15.5 The provisions of condition 15.4 shall not apply to the service of any proceedings or other documents in any legal action.
15.6 Failure on the part of the Seller to enforce any provision of the Contract or to require performance by the Buyer of any provision shall not be construed to be a waiver of the Contract or any provision thereof or the right of the Seller thereafter to enforce each and every provision in accordance with the terms of the Contract.
15.7 No action:
15.7.1 alleging the commission of a tort may be brought by either Party more than one year after the date on which the claimant first new, or ought to have known, of all material facts of a decisive character upon which the action is based; or
15.7.2 alleging breach of contract or any other breach of duty other than a duty owed in tort may be brought by either Party more than one year after the cause of action arose; except that in any case an action alleging non-payment of monies owing under the Contract may be brought within one year after the date of last payment.

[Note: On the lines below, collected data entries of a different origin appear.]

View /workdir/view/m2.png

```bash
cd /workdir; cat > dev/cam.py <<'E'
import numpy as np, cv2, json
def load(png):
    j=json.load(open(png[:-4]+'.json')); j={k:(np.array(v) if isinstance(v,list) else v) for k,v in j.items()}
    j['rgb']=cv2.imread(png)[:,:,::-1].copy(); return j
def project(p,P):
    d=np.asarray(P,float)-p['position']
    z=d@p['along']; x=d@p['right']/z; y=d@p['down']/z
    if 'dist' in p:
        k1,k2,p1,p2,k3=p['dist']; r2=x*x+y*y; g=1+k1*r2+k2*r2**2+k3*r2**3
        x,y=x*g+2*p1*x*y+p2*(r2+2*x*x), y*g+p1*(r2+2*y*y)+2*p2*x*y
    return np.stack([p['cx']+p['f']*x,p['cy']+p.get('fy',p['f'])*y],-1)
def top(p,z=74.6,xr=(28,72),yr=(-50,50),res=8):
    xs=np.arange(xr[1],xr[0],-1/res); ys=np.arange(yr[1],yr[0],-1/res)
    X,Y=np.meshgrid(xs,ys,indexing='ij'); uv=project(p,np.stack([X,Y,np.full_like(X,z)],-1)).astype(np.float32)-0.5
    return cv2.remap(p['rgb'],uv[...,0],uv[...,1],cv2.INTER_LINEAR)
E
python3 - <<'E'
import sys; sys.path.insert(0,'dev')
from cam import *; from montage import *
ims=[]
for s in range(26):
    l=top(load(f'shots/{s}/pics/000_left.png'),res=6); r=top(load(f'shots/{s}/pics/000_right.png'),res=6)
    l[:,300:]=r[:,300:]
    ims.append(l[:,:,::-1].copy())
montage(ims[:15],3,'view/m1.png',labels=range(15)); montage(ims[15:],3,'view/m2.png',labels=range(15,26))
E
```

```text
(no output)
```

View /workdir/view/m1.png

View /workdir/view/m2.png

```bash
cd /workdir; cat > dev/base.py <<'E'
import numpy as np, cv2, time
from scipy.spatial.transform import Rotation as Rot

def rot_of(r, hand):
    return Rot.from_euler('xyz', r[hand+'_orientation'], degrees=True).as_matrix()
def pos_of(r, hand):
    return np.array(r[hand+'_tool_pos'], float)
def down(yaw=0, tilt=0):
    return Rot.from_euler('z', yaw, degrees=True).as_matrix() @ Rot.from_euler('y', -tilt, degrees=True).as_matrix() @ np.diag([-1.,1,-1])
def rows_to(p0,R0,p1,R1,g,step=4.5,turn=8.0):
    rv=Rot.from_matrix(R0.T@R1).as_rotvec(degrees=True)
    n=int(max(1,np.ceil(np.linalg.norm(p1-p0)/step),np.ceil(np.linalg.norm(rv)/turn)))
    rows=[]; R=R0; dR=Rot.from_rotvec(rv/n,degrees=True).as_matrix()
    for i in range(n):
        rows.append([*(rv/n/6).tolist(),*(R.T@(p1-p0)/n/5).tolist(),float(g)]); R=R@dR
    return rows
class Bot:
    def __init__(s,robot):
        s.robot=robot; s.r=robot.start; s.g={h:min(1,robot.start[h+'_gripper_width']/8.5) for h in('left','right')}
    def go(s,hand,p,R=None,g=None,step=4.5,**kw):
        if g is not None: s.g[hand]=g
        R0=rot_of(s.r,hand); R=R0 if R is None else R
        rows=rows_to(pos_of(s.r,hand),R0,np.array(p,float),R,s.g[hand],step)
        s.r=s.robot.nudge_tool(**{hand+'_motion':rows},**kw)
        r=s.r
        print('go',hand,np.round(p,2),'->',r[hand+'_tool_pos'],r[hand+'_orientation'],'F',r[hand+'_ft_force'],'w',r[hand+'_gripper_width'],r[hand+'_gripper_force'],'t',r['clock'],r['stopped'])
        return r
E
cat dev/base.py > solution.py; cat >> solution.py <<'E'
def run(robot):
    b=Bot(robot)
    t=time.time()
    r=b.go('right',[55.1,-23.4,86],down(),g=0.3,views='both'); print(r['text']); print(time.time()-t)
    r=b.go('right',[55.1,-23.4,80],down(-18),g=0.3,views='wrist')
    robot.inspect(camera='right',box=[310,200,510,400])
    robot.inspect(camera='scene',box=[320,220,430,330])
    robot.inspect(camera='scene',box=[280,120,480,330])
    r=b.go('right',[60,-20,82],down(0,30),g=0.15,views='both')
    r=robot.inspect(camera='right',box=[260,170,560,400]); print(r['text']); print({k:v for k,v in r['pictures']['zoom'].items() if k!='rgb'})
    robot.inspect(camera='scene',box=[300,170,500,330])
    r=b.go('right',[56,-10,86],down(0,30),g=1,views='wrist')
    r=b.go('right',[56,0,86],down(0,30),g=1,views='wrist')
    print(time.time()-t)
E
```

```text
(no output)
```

15.8 The Contract and any dispute or claim arising out of or in connection with it or its subject matter or formation (including non-contractual disputes) shall be governed by and construed in accordance with the laws of the province of Manitoba, Canada and the federal laws of Canada applicable therein, excluding (i) its choice of law rules; and (ii) the United Nations Convention of Contracts for the International Sale of Goods. The Parties irrevocably submit to the exclusive jurisdiction of the courts in the province of Manitoba, Canada in respect of any such dispute or claim; provided that the Seller may seek equitable relief in any court of competent jurisdiction.
15.9 All non-public, confidential or proprietary information of the Seller, including but not limited to specifications, samples, patterns, designs, plans, drawings, documents, data, business operations, customer lists, pricing, discounts or rebates, disclosed by the Seller to the Buyer, whether disclosed orally or disclosed or accessed in written, electronic or other form or media, and whether or not marked, designated or otherwise identified as "confidential" in connection with this Agreement is confidential, solely for the use of performing this Agreement and may not be disclosed or copied unless authorized in advance by the Seller in writing. Upon the Seller's request, the Buyer shall promptly return all documents and other materials received from the Seller. The Seller shall be entitled to injunctive relief for any violation of this Section. This Section does not apply to information that is: (a) in the public domain; (b) known to the Buyer at the time of disclosure; or (c) rightfully obtained by the Buyer on a non-confidential basis from a third party.